Jeremy Rifkin augura una tercera revolución industrial en la que cada edificio será su propia central eléctrica
Durante su exposición en la jornada de debate «La energía del futuro y el trabajo«, organizada por CCOO, UGT, y otras organizaciones civiles, económicas y empresariales, Jeremy Rifkin subrayó que la economía basada en los combustibles fósiles está llegando a su final porque ya no es sostenible.
Además, manifestó que, en su opinión, la crisis económica mundial es sólo la réplica del gran terremoto económico que supuso a nivel mundial que el precio del petróleo llegara a 147 dólares el barril a finales de 2008 y que supuso un «punto de fricción para la vida moderna», ya que 1.000 millones de personas padecieron un «cataclismo en la alimentación».
En ese sentido, recordó que un incremento del precio del petróleo aumenta el precio de toda la cadena de producción. «Estamos llegando al final del petróleo. Tenemos que replantear la civilización instantáneamente», advirtió.
Así, explicó que es necesaria una «nueva visión» que pasa por una revolución de la energía basada en cinco pilares y que convergerá en una revolución social. Mientras tanto, criticó que la sociedad está dormida y que los líderes no han podido llegar, ni siquiera, a un acuerdo sobre el CO2.
Por este motivo, señaló que es preciso un plan económico que se pueda introducir rápidamente y que pueda aplicarse tanto en el mundo desarrollado como en el que está en desarrollo y sobre las generaciones futuras. «Las grandes revoluciones económicas ocurren cuando los hombres cambian su forma de gestionar la energía. La revolución de la energía converge en una revolución de la comunicación», manifestó.
Para Rifkin, profesor de la Escuela Wharton de Finanzas y Comercio, «este es el comienzo de un esfuerzo que va a comenzar» y como una de las soluciones plantea una nueva fusión entre la comunicación y la energía. A su juicio, esta va a ser una «tercera revolución industrial que en poco tiempo va a modificar la conciencia social», del mismo modo que se ha producido una revolución en el mundo tecnológico en los últimos 15 años.

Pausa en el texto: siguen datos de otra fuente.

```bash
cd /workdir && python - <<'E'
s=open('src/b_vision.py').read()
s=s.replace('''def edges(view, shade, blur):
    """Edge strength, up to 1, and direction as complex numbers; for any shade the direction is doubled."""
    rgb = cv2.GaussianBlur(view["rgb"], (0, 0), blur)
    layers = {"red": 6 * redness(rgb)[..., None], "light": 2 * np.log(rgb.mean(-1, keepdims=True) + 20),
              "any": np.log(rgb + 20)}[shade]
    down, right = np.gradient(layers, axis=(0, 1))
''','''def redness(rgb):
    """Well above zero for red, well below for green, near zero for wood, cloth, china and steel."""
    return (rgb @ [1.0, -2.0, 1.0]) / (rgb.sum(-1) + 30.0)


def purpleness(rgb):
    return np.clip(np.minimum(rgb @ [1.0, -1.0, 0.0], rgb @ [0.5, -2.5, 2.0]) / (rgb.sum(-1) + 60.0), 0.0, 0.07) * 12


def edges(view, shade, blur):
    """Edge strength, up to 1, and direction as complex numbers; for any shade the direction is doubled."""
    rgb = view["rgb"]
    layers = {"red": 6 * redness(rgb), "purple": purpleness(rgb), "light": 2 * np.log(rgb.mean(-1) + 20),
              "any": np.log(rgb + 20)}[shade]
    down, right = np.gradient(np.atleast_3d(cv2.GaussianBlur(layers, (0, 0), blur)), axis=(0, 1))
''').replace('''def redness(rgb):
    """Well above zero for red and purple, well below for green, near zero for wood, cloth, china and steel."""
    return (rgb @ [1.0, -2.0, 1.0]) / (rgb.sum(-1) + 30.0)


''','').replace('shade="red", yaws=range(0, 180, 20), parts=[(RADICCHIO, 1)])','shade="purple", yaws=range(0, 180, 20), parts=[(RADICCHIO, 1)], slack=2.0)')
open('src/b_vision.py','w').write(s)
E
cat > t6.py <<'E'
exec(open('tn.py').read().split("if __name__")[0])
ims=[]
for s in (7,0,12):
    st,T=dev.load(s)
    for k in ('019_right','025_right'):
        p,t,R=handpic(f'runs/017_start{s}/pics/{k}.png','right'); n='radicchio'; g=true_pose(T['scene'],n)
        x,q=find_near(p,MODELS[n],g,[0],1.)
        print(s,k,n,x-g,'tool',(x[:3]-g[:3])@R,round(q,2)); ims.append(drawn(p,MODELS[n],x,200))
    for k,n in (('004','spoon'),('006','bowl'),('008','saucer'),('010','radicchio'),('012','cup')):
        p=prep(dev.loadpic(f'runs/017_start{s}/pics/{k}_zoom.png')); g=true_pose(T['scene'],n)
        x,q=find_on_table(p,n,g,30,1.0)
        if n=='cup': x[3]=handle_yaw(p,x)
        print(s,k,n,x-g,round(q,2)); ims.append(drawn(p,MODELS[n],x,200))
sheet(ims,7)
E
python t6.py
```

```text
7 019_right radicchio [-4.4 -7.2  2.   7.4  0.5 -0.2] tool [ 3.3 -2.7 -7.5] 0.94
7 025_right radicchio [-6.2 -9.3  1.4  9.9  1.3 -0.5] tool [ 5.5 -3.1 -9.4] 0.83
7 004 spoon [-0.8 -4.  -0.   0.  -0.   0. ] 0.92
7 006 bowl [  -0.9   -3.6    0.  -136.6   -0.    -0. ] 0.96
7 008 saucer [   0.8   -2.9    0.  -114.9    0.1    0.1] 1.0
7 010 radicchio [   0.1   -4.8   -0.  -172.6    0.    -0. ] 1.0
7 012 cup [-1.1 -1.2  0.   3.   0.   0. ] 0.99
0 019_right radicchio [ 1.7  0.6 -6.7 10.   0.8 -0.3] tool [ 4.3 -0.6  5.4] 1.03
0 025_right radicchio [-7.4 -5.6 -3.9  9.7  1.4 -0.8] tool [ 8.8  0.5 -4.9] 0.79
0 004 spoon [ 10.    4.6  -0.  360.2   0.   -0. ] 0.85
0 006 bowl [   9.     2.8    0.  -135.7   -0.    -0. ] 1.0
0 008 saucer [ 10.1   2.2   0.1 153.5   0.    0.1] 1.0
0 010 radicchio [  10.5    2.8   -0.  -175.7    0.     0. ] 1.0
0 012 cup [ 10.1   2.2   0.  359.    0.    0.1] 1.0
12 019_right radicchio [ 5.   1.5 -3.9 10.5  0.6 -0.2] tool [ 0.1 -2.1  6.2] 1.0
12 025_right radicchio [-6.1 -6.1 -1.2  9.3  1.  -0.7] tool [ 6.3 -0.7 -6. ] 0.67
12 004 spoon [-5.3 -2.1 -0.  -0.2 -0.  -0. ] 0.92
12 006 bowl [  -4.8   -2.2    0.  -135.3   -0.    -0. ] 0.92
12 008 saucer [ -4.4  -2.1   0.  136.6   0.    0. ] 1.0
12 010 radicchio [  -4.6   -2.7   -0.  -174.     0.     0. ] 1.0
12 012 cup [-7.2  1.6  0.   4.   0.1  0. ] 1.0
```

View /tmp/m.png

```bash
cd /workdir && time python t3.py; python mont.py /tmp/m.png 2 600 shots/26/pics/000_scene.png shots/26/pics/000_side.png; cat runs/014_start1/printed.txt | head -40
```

De este modo, explicó que la energía funcionará de forma distribuida con las tecnologías y que ya no será un combustible el protagonista, sino las energías y las fuerzas de la naturaleza que aparecen todos los días y «prácticamente» en cada metro cuadrado de la Tierra. Estas son el sol, el viento, la geotermia de la Tierra, la biomasa, el agua, y las mareas.
«España se estaba acercando hasta hace dos años a esta revolución, pero desde hace dos años todo se ha parado», lamentó, al tiempo que ha explicado que en su propuesta un pilar clave es la edificación, porque cada edificio puede convertirse en una central de energía, convirtiendo el tejado con el viento y el sol, el calor del suelo en electricidad y que todo esté centralizado con un software por ordenador.
De este modo, confió en que cada propietario se convertiría en un productor eléctrico y España podría tener así miles de centrales eléctricas que envían electricidad a la red, ya que aseguró que la tecnología «existe y está creada».
En este contexto, vaticinó que España va a ser centro de un movimiento comercial totalmente novedoso y mostró especial interés por Aragón y Navarra, a las que puso de ejemplo de cómo hacer este proceso tanto para España como para el resto de Europa. «Ustedes importan petróleo y debaten sobre la reducción de la velocidad y no se fijan en todo lo que pierden de energía en todos los edificios. No lo entiendo», protestó.
A su juicio, esta tercera revolución supondrá una democratización de la energía, así como un nuevo modelo de economía social con «‘mini protagonistas’ de la economía».
Por último, reflexionó sobre el papel de la energía nuclear en este proceso. A este respecto, dijo que la industria nuclear «ha vuelto porque parece que es limpia y no emite CO2», pero destacó que hay 400 centrales en todo el mundo, la mayoría muy antiguas, que producen el 5 por ciento de la energía de todo el mundo.
Así, aseguró que para alcanzar un impacto mínimo en el cambio climático, la nuclear tendría que representar el 20 por ciento de la energía del mundo, para lo que habría que construir tres centrales cada treinta días durante los próximos 60 años, es decir 2.000 nuevas plantas, algo que se cuestiona que se vaya a hacer, a lo que sumó el problema de los residuos nucleares; que en Francia, por ejemplo, utiliza el 40 por ciento del agua del país para refrigerar los reactores nucleares; o que «casi» no crean empleos.